1. Why LRU? The Locality Argument
2. Eviction Policies Compared
3. FIFO
4. LRU
5. LFU
6. MRU and Random
7. When LRU Is the Wrong Choice
8. The Scan / Sequential-Flooding Problem
9. LinkedHashMap: LRU Almost for Free
10. The accessOrder Mechanism in Detail
11. Capacity, Cost, and What "Item" Means
12. Diagram: The get/put State Machine
13. Thread-Safety Basics
14. Implementation: LRU with a Cleaner API
    • Go
    • Java (LinkedHashMap)
    • Python (OrderedDict)
15. Key Takeaways

Why LRU? The Locality Argument¶

At the junior level we built an LRU cache. Now we ask why this particular eviction policy is so popular. The answer is locality of reference — an empirical property of nearly all real workloads.

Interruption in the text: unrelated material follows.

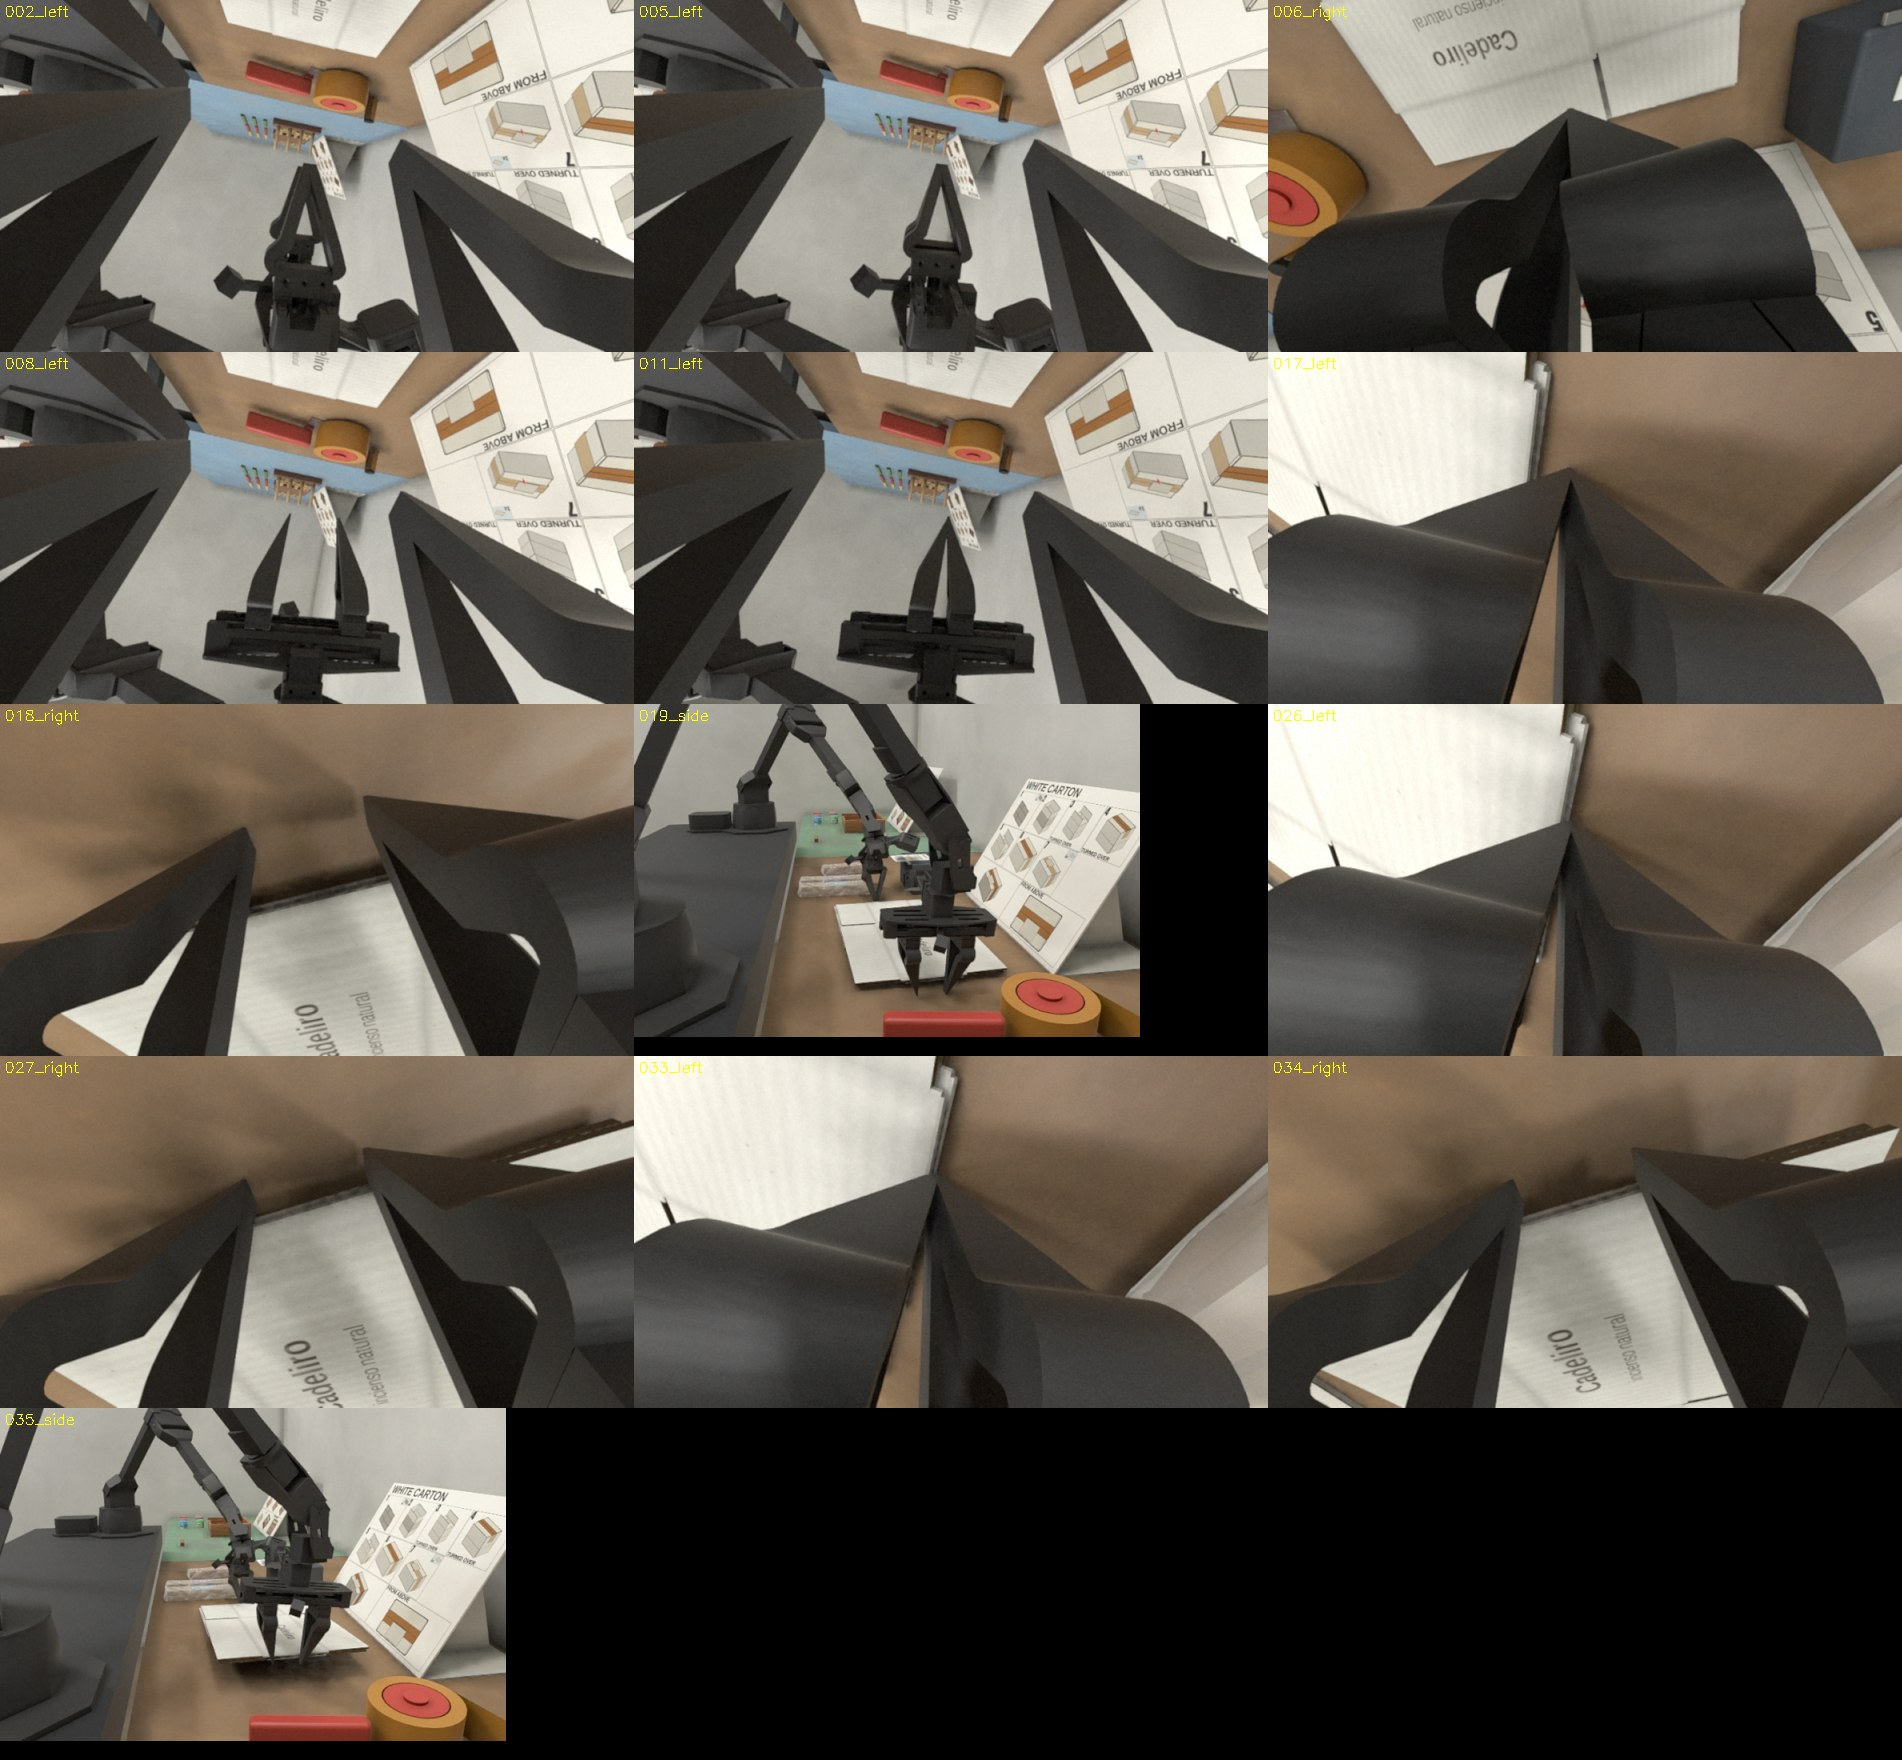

• Temporal locality: data accessed recently is likely to be accessed again soon. (A loop variable, a hot database row, a popular web page.)
• Spatial locality: data near recently accessed data is likely to be accessed soon. (Sequential array scans, adjacent disk blocks.)

LRU exploits temporal locality directly: it keeps the recently touched items and discards the cold ones. Because most programs and most user behavior exhibit strong temporal locality, LRU achieves high hit ratios in practice while being cheap to implement (O(1) per operation). That combination — good hit ratio, low overhead, simple to reason about — is why LRU is the default choice and the baseline every other policy is measured against.

The single most important metric for any cache is the hit ratio:

hit ratio = hits / (hits + misses)

A higher hit ratio means fewer expensive trips to the slow backing store. Every eviction policy is, ultimately, a guess about which items will be reused. LRU's guess is "the recently used ones." Different policies make different guesses, and which guess wins depends on the workload.

Eviction Policies Compared¶

A cache's behavior is defined by what it evicts when full. Here are the main policies.

FIFO¶

First In, First Out. Evict the item that was inserted earliest, regardless of how often it has been used since. Implemented with a simple queue — no need to track accesses.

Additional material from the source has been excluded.